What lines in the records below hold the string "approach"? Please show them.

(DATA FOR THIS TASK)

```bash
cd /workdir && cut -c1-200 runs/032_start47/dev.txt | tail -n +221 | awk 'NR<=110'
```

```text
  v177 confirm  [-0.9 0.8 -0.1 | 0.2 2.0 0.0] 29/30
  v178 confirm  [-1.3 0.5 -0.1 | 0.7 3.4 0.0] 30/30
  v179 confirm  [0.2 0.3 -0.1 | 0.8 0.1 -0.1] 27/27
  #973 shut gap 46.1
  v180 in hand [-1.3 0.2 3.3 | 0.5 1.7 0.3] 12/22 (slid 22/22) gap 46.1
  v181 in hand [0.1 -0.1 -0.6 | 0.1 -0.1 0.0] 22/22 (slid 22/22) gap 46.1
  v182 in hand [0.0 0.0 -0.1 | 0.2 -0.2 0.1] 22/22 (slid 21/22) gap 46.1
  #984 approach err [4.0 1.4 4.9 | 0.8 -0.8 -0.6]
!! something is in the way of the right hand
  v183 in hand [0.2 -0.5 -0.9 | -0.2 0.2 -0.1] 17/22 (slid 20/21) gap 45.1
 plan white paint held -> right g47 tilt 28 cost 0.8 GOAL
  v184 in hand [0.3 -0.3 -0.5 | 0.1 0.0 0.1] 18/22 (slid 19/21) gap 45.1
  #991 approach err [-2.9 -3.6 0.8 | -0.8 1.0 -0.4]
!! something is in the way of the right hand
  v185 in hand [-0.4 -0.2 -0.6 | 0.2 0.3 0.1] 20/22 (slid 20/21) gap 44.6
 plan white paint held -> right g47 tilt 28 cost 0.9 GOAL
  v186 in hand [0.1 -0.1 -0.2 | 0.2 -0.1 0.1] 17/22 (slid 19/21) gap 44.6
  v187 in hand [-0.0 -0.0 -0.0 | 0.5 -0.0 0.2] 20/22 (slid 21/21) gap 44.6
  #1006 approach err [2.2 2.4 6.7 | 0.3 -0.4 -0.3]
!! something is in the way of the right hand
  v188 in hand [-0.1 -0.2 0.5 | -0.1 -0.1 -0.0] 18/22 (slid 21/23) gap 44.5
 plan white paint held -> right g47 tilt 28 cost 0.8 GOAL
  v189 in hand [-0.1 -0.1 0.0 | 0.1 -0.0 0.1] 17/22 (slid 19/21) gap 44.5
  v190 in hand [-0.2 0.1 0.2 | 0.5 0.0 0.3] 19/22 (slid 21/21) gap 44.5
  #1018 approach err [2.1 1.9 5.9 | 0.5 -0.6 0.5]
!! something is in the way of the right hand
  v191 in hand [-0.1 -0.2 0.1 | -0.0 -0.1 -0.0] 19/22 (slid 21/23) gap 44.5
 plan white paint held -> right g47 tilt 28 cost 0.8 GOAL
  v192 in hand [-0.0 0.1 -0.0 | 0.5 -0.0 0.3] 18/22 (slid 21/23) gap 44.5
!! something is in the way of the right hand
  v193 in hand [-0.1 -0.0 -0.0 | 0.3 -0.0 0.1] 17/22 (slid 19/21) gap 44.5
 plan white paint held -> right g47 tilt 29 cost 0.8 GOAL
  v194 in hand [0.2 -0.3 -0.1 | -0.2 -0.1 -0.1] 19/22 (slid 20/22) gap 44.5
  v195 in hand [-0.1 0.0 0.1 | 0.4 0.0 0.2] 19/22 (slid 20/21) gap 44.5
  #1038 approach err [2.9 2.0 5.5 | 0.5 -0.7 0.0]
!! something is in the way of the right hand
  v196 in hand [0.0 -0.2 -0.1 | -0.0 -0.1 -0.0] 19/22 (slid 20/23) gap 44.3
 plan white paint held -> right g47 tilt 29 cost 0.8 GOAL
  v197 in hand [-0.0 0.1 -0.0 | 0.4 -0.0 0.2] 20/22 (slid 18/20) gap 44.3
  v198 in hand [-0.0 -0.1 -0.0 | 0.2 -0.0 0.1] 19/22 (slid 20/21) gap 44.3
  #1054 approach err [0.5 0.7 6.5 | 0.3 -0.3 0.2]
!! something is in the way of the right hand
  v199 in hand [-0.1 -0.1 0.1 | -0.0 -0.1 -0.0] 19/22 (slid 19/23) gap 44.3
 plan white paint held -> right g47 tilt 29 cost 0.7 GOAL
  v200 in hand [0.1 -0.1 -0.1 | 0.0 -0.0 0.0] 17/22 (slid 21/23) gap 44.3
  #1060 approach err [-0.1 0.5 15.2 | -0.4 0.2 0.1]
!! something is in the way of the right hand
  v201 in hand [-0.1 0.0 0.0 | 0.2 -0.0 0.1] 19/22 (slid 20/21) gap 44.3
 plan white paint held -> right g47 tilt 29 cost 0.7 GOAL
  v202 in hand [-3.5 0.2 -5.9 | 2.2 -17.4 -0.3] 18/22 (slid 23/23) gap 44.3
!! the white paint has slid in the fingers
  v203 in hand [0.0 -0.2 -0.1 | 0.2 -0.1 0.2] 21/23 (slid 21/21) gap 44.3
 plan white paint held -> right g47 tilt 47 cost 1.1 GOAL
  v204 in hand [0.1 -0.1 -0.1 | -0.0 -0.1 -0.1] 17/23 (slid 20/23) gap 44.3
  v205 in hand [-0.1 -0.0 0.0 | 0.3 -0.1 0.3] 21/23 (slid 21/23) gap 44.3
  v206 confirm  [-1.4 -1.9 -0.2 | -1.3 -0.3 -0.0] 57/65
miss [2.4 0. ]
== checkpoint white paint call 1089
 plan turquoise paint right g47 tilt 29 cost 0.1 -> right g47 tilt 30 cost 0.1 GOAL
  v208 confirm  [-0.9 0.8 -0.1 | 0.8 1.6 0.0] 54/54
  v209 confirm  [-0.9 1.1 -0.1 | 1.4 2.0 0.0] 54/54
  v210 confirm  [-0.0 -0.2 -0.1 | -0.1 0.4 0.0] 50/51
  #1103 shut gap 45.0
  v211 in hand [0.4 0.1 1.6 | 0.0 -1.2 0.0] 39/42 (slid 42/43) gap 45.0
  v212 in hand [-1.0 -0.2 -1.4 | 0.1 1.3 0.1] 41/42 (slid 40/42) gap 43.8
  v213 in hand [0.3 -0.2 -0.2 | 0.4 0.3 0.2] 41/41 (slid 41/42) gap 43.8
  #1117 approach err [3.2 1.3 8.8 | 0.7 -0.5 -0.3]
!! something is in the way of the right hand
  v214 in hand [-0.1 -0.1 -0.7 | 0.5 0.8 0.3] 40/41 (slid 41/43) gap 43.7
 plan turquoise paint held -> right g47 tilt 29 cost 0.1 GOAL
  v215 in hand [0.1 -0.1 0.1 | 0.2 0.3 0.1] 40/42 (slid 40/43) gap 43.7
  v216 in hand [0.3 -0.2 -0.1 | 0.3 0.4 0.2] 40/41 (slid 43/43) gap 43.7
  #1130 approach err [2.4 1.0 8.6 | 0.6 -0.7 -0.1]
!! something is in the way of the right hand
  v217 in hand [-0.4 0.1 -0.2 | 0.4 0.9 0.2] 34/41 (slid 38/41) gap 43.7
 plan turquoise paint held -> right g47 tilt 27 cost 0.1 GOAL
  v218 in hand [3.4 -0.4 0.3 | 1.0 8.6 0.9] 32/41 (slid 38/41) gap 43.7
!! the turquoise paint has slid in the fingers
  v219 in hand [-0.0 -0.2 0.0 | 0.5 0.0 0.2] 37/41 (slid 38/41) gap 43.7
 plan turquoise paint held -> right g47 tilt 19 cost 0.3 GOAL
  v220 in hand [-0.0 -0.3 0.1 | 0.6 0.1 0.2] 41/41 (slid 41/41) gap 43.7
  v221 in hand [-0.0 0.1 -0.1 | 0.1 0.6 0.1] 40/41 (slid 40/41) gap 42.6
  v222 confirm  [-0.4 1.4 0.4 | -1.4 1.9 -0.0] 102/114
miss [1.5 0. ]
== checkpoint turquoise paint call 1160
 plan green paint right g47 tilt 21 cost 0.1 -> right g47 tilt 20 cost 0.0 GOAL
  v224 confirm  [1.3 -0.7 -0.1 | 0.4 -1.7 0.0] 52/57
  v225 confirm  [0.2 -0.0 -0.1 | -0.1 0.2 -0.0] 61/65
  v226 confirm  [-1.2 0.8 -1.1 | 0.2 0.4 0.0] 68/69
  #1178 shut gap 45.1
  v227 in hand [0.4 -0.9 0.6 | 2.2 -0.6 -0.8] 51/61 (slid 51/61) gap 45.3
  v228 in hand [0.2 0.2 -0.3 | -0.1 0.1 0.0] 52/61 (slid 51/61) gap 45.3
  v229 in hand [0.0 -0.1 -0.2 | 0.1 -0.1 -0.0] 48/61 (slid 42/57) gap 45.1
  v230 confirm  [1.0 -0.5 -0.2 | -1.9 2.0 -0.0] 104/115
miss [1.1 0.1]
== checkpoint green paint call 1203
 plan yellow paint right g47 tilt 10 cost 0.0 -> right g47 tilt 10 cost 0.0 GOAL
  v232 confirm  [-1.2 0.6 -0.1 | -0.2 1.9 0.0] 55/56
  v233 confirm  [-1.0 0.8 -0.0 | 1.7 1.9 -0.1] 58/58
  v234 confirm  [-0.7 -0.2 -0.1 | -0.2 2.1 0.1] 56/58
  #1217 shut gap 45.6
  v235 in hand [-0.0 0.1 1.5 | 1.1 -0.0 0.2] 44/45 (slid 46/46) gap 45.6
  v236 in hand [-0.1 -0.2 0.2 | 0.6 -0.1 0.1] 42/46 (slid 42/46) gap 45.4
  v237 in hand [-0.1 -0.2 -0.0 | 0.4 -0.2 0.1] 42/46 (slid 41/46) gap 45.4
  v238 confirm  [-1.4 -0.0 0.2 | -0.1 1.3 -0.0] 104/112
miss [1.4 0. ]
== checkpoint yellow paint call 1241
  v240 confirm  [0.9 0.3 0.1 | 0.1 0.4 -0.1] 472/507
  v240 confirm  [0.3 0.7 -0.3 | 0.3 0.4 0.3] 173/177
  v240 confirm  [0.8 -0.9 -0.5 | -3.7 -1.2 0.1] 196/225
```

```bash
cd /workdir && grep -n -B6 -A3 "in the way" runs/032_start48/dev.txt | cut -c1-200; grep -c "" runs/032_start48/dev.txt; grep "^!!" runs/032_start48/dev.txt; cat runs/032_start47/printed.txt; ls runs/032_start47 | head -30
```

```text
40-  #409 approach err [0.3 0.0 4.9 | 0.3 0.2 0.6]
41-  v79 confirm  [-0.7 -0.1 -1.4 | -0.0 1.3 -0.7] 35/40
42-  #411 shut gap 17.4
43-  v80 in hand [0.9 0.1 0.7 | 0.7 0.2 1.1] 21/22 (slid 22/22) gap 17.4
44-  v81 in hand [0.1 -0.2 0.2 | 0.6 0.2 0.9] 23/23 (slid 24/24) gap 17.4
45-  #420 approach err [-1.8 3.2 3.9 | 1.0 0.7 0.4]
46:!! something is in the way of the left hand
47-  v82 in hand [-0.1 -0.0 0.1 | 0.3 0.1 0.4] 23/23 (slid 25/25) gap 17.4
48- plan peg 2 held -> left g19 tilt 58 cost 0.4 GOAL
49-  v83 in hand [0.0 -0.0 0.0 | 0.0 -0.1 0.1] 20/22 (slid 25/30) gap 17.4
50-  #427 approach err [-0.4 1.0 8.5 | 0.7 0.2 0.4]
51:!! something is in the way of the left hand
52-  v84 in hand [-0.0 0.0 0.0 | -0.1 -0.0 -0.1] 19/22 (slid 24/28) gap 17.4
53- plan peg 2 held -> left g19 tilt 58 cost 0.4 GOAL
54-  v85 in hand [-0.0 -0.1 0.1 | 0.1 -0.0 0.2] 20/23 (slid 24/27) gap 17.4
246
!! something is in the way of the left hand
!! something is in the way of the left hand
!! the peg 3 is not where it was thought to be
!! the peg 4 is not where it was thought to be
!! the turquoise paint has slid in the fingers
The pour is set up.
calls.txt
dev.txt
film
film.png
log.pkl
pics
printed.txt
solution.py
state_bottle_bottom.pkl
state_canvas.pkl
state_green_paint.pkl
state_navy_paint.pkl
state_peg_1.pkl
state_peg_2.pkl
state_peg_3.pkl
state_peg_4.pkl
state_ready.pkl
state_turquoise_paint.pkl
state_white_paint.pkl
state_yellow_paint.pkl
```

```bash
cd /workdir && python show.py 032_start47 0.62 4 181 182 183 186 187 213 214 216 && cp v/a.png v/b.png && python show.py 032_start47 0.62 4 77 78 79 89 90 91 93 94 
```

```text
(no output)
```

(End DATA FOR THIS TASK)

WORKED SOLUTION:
  #984 approach err [4.0 1.4 4.9 | 0.8 -0.8 -0.6]
  #991 approach err [-2.9 -3.6 0.8 | -0.8 1.0 -0.4]
  #1006 approach err [2.2 2.4 6.7 | 0.3 -0.4 -0.3]
  #1018 approach err [2.1 1.9 5.9 | 0.5 -0.6 0.5]
  #1038 approach err [2.9 2.0 5.5 | 0.5 -0.7 0.0]
  #1054 approach err [0.5 0.7 6.5 | 0.3 -0.3 0.2]
  #1060 approach err [-0.1 0.5 15.2 | -0.4 0.2 0.1]
  #1117 approach err [3.2 1.3 8.8 | 0.7 -0.5 -0.3]
  #1130 approach err [2.4 1.0 8.6 | 0.6 -0.7 -0.1]
40-  #409 approach err [0.3 0.0 4.9 | 0.3 0.2 0.6]
45-  #420 approach err [-1.8 3.2 3.9 | 1.0 0.7 0.4]
50-  #427 approach err [-0.4 1.0 8.5 | 0.7 0.2 0.4]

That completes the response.